Objectives – Everyone will have different savings and investment objectives, but whether you are saving to pay off your mortgage or to fund your daughter’s wedding, to pay for private education or to help your children through university, or because you want to build up a nest egg to improve your financial security, the following points are all important.
Risk assessment – It is very important to understand what level of risk you are comfortable with. However good or tax efficient an investment is, if it is more volatile than you were expecting, it was either the wrong choice or was not explained properly. Rock IFA will take the time to explain the risks involved in the different types of investment and the various strategies that can be used to minimise volatility. You will then be in a position to make an informed decision and will know what to expect from your investments and savings
Investment performance – regardless of whether you are cautious or adventurous, or more likely somewhere in between, it is important to obtain the best return on your money relative to the level of risk you are comfortable with.

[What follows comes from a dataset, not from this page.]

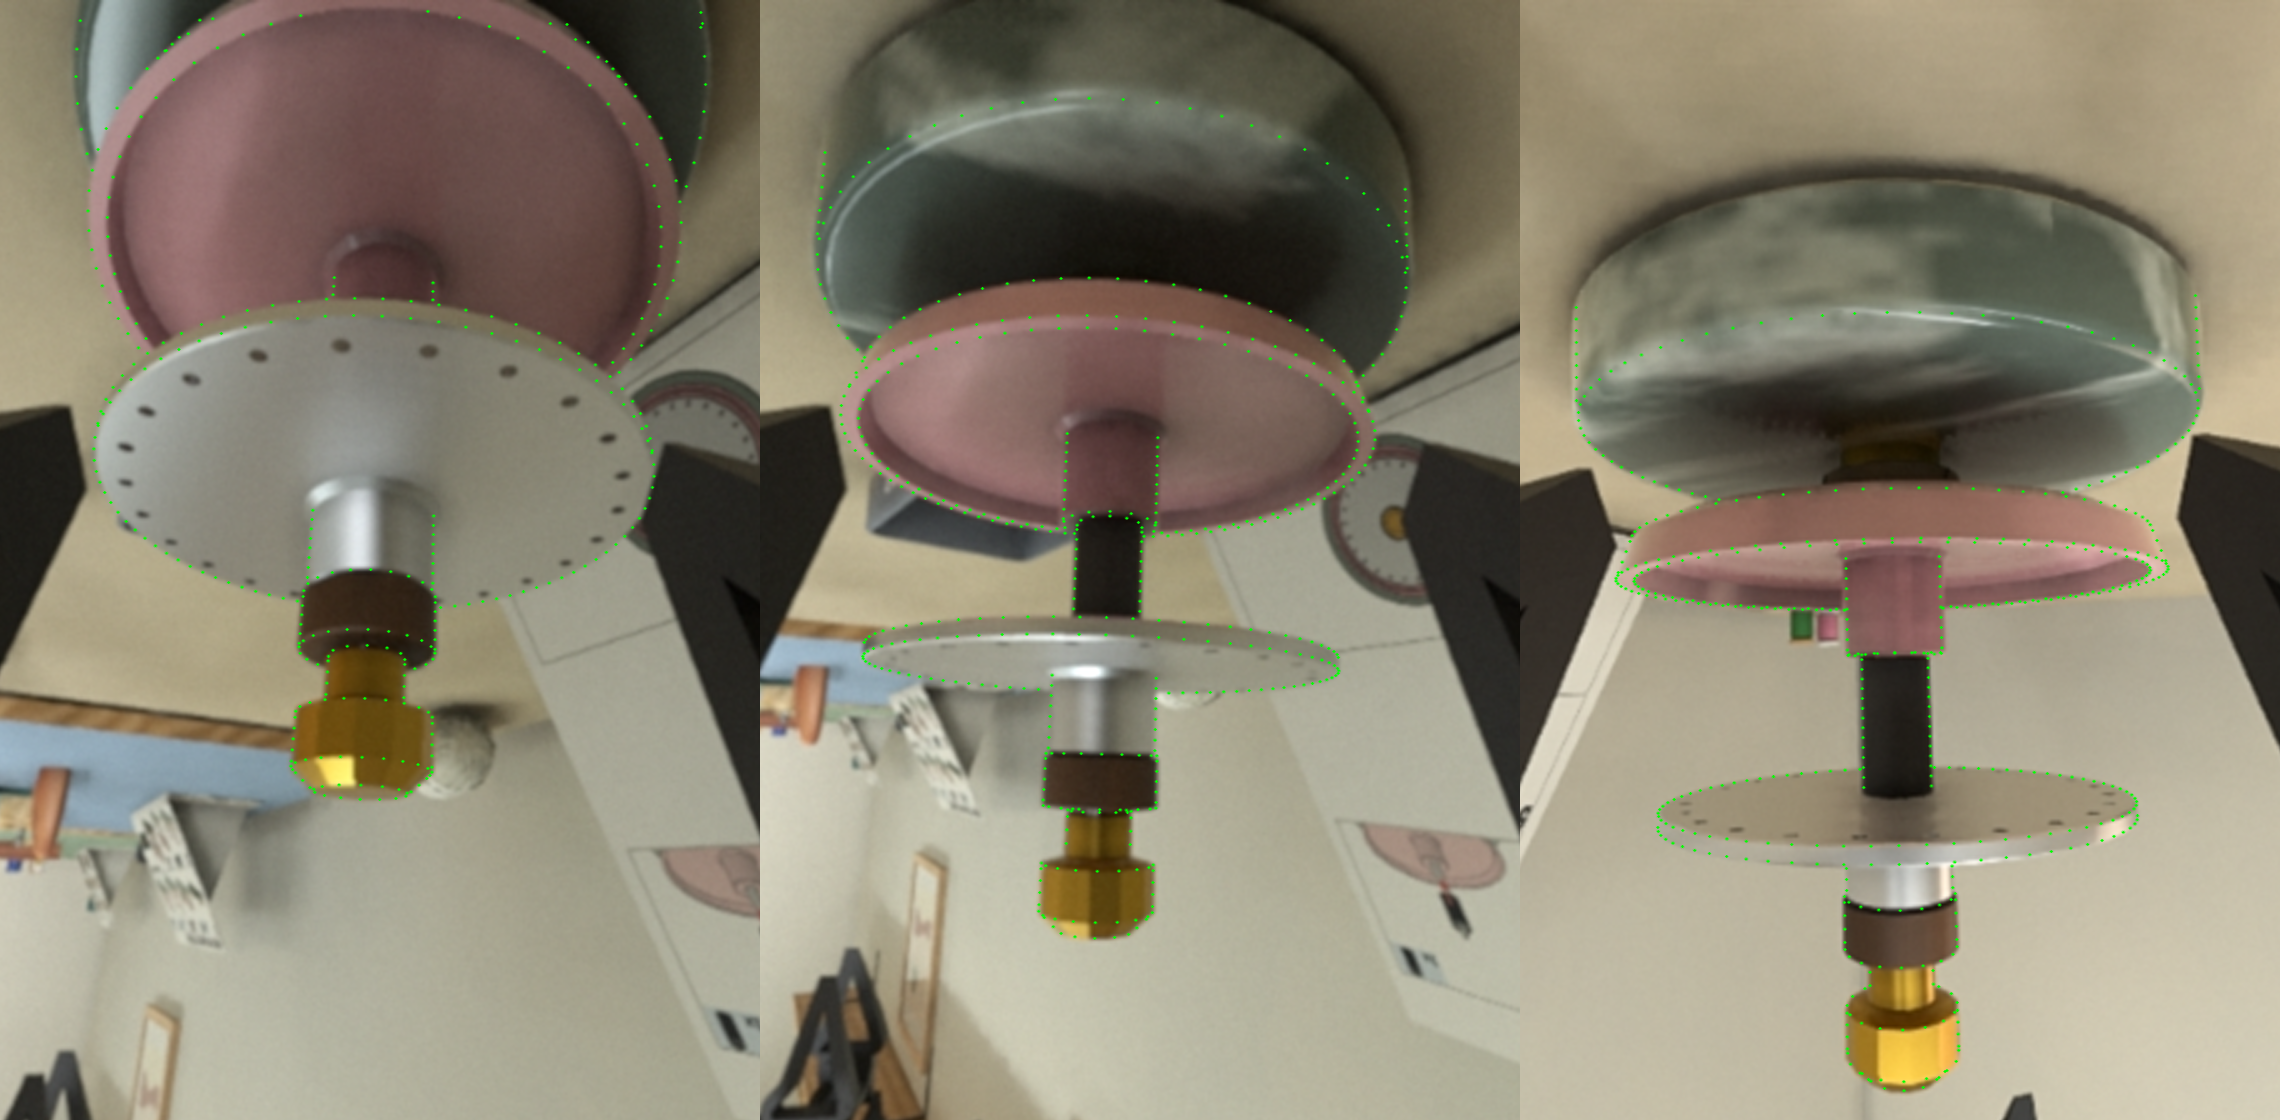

Flexibility – Your circumstances will change and you may need to increase or decrease, or stop and restart your regular savings contributions. You may need to switch your investment selection perhaps to change the emphasis from capital growth to income. You may also need to take benefits earlier or later than originally intended. It is important to select a plan that can be simply and cost effectively altered to meet your changing requirements.
Service – Having a good service from both the investment provider and the IFA handling it are important. These days the better investment providers allow online access to a number of services and this can enable the adviser to be much more efficient and proactive giving you a better service for your money.
Charges - The biggest cost to most investors is not the charges but the cost of poor performance. However it is also important that you don’t pay more than you need to, to secure the flexibility, service, control and performance you require.
Reviews - It is important to remember that whatever was the best performing investment fund over the last 1, 3 or 5 years is not necessarily going to be best next year, so whatever fund you are invested in will need to be reviewed from time to time to make sure it is still up to scratch.
Tax efficiency – A great deal of tax is paid unnecessarily as investments are not always set up in the most tax efficient manner. The tax status of the individual here is very important; for instance, an investment fund taxed at source where the tax could not be reclaimed may not be the best option for a non taxpayer and could prove to be an expensive option. Likewise, a higher rate tax payer investing in a unit trust when they have not used up their ISA allowance may also prove to be expensive in the long term. Wherever possible, Rock IFA will seek to provide the most tax efficient solution to meet your requirements.